There are many things that, as a senior adult, I’m willing to overlook, mostly for my own inner peace.
Earlier this morning I was one of two diners in one of my favorite breakfast spots. I’m sure that, somewhere, there are restaurants open that early with more luxurious surroundings. I don’t think you’d find one with more friendly appeal and better food. They know me there: “Let him sit wherever he wants. He won’t need a menu. Oh–and keep his coffee cup full.”
I’d ordered and was sitting quietly, reading after Elizabeth George’s great book about the art of writing, WRITE AWAY. What could be better than a well-constructed, inviting book and fresh, hot joe? I had my notepad lying close. Ideas are constantly bubbling up, and I hate to miss them. I know better than to talk myself into, “Oh, I’ll remember that.” I am ruthless with myself, for in most cases, I do not.
For a writer, the morning solitude, a solid book, coffee and comparative silence are a winning blend. Most of the time I’m the one doing the writing, so it’s a special treat to sit and muse over the thoughts of another good writer.

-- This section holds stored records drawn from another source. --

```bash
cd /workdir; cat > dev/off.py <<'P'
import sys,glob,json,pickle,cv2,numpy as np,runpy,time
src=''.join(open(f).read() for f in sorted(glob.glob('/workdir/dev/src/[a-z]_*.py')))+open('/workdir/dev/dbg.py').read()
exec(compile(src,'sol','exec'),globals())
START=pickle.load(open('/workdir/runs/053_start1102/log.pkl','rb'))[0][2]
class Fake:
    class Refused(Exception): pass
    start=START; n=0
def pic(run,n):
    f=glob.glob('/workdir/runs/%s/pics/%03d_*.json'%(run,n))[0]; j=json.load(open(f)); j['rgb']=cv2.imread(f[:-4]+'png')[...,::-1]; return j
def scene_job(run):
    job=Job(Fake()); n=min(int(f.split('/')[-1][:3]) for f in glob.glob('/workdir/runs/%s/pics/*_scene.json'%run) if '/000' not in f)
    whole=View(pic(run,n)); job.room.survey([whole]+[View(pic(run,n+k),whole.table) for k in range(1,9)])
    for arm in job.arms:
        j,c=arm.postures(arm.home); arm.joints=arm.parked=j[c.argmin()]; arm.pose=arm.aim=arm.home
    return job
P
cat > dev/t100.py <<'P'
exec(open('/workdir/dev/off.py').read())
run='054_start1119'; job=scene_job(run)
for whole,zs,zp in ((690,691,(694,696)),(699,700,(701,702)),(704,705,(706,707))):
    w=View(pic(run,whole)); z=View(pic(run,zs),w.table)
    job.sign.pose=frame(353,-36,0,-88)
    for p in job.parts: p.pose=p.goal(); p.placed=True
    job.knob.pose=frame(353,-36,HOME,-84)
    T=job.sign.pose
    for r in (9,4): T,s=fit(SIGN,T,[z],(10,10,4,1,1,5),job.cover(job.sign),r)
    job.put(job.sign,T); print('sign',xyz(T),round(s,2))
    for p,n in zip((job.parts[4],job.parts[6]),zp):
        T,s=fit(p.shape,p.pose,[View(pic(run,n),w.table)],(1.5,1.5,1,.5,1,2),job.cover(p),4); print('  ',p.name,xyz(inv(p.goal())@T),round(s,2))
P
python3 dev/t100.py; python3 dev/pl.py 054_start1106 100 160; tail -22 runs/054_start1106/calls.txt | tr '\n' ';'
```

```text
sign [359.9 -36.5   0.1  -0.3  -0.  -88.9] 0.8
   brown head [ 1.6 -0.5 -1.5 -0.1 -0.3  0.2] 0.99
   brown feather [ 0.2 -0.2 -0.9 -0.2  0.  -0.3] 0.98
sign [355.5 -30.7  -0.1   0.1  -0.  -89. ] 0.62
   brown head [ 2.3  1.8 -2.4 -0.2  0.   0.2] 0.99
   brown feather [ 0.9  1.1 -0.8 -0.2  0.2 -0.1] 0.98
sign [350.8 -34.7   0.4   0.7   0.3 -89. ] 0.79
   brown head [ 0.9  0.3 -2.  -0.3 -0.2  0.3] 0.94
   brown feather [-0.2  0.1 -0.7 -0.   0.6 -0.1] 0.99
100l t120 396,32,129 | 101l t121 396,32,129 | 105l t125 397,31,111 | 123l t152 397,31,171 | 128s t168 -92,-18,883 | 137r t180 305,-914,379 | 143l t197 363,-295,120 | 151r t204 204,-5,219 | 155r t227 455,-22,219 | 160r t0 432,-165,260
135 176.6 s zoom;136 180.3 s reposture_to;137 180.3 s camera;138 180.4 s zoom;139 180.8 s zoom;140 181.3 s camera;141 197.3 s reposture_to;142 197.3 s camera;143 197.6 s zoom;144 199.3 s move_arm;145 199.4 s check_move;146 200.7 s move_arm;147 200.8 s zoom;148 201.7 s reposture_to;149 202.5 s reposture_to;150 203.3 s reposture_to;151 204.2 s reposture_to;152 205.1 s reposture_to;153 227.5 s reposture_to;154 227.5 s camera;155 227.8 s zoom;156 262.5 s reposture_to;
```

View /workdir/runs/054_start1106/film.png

I’d just reached for my fluorescent yellow highlighter to mark a thoughtful phrase when they came in. Except for the two booths I and my fellow diners occupied – one on my end, theirs on the opposite – the newcomers had their choice of anywhere else to sit.
‘They’, defined, were a threesome: a morbidly-obese man of indeterminate age whose mouth preceded him in the door, and two substantially younger, plump women. The only time he refrained from reemphasizing his twenty-nine-word command of jargon-laced and slurred Slanglish was when his food was placed before him. You’ll have to guess which twenty-nine words, for almost all were racially-popular and profane.
His voice had all the charm of a car crusher ingesting an Audi. It was irritating. He knew that. And because of a girth the approximate size of Vermont, it had that abrasive foghorn quality that made any other conversation within the same zip code impossible. He knew that.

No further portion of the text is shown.